I am trying to figure out appropriate BM gifts for my girls. I was thinking of paying for their mani-pettis, and then getting each one a small gift that had to do with something that was individual about them (i.e. one girl loves Man U, so I would get her a football scarf, one girl only drinks wine with animals featured on the label, so I'd get her a bottle of wine in keeping with that, etc). I was wondering if that was an appropriate approach.
My mother thinks I should be getting them all jewelry. I don't particularly like that idea, because I feel like that's telling them what they have to wear to my wedding (whereas I see mani-petties as a service that is often nice to get done and takes the financial responsibility off of them). Is jewelry the better route to go? I feel like it's so taste specific.
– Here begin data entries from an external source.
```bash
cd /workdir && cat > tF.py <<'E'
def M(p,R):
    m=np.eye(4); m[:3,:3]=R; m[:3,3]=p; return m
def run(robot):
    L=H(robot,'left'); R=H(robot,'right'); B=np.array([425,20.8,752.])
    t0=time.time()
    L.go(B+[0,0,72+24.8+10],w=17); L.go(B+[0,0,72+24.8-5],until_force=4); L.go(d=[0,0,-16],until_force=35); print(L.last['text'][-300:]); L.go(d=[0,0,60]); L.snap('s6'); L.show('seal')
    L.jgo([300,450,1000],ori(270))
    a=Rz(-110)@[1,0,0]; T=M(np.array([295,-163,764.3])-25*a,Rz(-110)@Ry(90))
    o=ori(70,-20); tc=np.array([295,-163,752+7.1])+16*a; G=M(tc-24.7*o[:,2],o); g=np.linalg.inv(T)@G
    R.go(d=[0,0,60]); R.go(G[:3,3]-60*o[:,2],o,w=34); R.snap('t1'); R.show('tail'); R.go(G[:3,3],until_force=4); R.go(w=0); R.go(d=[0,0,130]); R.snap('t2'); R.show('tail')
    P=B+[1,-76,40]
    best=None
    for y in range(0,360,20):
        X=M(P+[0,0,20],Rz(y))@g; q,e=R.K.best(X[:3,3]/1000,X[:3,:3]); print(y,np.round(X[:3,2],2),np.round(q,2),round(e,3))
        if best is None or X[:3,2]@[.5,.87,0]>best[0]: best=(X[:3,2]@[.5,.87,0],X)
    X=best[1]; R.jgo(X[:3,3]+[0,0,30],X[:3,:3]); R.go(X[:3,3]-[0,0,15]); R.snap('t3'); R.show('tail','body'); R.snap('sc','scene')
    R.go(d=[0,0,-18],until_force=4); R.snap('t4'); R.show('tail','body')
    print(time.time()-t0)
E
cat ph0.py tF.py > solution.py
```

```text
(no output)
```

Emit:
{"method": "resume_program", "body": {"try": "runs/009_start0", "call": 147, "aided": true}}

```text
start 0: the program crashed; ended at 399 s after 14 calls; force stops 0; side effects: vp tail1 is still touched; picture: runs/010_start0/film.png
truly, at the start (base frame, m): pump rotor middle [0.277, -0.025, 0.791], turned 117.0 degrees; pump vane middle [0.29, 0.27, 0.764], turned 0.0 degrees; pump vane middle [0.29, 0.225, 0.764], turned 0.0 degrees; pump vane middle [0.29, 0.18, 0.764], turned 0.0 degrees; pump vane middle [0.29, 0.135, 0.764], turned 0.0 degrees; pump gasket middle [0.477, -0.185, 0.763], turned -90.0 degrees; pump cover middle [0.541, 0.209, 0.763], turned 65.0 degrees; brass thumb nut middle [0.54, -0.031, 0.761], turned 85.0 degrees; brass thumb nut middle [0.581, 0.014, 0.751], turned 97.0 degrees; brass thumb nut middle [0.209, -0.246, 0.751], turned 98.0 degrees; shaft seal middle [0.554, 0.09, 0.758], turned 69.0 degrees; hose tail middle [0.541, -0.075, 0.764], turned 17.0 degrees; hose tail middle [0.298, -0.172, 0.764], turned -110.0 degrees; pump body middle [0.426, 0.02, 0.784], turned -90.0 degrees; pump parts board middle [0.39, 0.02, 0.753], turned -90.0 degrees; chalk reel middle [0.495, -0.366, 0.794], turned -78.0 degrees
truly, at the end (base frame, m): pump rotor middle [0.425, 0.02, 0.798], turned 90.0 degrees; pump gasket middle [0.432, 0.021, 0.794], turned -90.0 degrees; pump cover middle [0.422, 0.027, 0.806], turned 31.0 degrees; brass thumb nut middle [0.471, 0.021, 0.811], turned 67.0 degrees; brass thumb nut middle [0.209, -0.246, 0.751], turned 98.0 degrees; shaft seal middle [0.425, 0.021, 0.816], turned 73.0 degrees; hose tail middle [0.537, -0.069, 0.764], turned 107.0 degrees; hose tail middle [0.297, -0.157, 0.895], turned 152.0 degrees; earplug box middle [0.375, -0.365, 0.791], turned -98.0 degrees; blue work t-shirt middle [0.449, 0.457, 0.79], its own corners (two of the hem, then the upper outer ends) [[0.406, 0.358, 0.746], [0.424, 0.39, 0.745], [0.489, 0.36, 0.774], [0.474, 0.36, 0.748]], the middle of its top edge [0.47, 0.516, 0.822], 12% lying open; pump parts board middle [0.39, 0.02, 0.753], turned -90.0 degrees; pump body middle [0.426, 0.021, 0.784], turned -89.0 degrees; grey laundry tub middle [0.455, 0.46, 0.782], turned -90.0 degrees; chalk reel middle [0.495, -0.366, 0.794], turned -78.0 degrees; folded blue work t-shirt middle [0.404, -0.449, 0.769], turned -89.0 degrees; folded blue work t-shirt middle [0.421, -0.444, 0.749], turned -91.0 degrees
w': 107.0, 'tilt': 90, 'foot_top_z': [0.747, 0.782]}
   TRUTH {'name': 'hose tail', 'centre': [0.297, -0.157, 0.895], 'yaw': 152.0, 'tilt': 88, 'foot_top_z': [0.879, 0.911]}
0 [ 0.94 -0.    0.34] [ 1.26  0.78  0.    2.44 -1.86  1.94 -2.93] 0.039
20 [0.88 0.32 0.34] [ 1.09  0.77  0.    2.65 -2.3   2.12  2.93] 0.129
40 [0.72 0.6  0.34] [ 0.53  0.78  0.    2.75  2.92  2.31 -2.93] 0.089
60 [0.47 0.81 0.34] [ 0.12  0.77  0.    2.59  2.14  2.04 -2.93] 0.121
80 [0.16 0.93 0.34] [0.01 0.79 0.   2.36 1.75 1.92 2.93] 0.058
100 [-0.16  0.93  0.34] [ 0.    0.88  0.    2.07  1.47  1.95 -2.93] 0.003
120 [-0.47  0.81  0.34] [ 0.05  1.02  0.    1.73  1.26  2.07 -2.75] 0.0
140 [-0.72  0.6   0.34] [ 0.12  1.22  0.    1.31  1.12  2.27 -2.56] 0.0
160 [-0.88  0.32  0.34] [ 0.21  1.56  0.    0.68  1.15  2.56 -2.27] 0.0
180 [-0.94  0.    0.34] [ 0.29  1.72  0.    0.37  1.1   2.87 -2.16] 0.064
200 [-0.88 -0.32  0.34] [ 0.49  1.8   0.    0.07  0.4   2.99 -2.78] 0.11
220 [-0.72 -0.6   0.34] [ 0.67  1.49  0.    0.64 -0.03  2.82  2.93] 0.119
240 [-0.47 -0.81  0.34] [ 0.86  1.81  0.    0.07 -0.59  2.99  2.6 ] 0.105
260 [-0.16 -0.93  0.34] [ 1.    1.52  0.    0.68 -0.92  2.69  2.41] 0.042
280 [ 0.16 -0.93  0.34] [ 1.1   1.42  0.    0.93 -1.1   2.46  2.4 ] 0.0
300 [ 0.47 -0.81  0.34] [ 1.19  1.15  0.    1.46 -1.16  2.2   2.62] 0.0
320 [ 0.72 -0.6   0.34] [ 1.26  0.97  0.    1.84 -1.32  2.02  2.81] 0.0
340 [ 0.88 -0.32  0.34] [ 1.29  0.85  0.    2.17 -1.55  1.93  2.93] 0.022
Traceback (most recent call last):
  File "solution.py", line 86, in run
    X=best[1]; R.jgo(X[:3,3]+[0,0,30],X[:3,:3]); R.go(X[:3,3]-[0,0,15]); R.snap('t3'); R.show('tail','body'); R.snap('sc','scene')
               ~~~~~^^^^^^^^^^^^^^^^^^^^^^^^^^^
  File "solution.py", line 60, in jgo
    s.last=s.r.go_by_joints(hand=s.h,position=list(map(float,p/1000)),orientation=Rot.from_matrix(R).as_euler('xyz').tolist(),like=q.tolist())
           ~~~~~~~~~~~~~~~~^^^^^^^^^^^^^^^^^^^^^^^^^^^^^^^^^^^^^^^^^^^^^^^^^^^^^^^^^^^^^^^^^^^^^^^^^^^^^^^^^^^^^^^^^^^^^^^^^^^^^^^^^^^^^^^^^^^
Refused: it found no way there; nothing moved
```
And I know I'm double dipping on advice here, but this is along the same route. My sister has told me that if I don't get earrings for the girls, then my mother would like to "get each of them earrings as a little gift" as a way to be nice to them. I'm suspicious of this as a) my mother is already paying for their accomadations, which they are more than thrilled about and feel like is generous as it is, and b) my mother doesn't particularly like that my BMs didn't want to try on dresses that she (not me) suggested, thinks that BMs should have the exact same shoes, jewerly, and dresses, and I think she's going to try to use this as a way of trying to strong arm them into wearing the same/similair jewerly (as an example, she told me I couldn't simply just tell them to get a neutral toned shoe because there were too many variations.... who the h*** is going to notice?).
Thanks for your help in advance.
Edit: along the mom lines, even if I just get them individual gifts, should I tell my mother that it is inappropriate for her to buy them wedding day earrings?